UPDATE: Smith & Nephew's Results Beat Forecasts, CEO To Retire
February 10 2011 - 4:43AM
Dow Jones News
U.K. medical device maker Smith & Nephew PLC (SN.LN)
Thursday reported better-than-expected fourth-quarter earnings and
said Chief Executive David Illingworth will retire in April.
Illingworth, who has been at the helm of the company since 2007
and oversaw a period of rising sales and improving margins, will be
replaced by Olivier Bohuon, former chief executive of drug maker
Pierre Fabre SA and a former executive at U.S. healthcare group
Abbott Laboratories (ABT).
Illingworth told reporters his decision to retire was a personal
one and was not related to renewed takeover speculation that has
dogged the company in recent months.
Speculation that Smith & Nephew was being stalked by a U.S.
rival reached fever pitch at the beginning of 2011, pushing its
share price to record highs, with Johnson & Johnson (JNJ) and
Biomet Inc. named as likely suitors. Smith & Nephew said Jan.
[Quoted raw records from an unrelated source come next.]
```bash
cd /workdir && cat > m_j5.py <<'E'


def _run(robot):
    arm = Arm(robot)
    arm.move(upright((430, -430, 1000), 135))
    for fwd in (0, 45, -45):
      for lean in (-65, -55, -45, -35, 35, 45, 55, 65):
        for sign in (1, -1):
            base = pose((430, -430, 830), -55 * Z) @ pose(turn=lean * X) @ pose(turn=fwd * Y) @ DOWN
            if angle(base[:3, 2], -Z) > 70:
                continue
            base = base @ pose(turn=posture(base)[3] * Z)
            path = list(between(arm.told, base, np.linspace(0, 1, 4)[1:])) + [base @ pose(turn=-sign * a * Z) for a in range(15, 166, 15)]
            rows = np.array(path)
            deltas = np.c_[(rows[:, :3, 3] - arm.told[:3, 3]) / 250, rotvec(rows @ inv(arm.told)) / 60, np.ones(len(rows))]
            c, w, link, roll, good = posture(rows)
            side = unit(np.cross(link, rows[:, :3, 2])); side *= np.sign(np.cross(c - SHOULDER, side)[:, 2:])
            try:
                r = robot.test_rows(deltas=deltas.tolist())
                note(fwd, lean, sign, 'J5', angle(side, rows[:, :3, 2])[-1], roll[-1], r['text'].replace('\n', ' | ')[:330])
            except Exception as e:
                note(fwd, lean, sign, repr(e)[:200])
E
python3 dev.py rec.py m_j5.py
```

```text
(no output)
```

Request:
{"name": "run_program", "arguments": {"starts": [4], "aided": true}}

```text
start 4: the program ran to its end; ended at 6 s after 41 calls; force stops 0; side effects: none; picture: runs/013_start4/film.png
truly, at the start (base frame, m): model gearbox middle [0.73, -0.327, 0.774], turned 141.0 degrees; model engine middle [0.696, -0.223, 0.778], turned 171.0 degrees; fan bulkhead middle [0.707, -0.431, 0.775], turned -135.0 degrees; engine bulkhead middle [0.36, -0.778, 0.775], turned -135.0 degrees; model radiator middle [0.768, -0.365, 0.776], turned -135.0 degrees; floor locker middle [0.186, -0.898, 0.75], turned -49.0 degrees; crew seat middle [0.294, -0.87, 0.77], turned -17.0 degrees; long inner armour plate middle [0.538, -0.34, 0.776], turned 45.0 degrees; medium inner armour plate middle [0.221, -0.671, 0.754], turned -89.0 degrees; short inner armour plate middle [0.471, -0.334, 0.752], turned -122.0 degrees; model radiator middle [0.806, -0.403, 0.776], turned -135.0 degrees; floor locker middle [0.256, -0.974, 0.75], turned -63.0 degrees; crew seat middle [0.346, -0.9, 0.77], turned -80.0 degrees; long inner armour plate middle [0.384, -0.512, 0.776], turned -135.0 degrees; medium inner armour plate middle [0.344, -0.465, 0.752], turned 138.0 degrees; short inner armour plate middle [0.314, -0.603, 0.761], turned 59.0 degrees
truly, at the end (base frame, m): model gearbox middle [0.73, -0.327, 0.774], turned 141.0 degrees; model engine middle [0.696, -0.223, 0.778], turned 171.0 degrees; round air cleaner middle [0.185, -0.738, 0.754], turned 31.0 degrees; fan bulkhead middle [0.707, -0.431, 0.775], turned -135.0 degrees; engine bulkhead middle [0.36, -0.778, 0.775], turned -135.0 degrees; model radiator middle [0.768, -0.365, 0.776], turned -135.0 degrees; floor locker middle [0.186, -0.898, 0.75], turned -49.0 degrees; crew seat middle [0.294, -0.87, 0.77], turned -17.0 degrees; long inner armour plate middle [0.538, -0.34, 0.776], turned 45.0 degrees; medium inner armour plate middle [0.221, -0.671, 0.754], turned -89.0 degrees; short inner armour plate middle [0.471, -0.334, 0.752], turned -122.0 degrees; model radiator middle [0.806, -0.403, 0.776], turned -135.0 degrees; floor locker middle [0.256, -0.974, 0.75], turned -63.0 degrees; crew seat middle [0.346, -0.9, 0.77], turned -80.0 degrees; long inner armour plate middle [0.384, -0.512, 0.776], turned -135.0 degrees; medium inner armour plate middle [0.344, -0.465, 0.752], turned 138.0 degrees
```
14 it wasn't in any offer talks and Illingworth referred reporters
to that statement when queried about takeover approaches
Thursday.
Smith & Nephew reported a net profit of $182 million for the
final quarter of 2010, compared with $128 million a year earlier.
Revenue was flat at $1.07 billion.
Earnings per share, excluding some items, rose to 21.6 cents
from 20.3 cents, well ahead of analysts' average expectations of
18.9 cents, according to data compiled by the company.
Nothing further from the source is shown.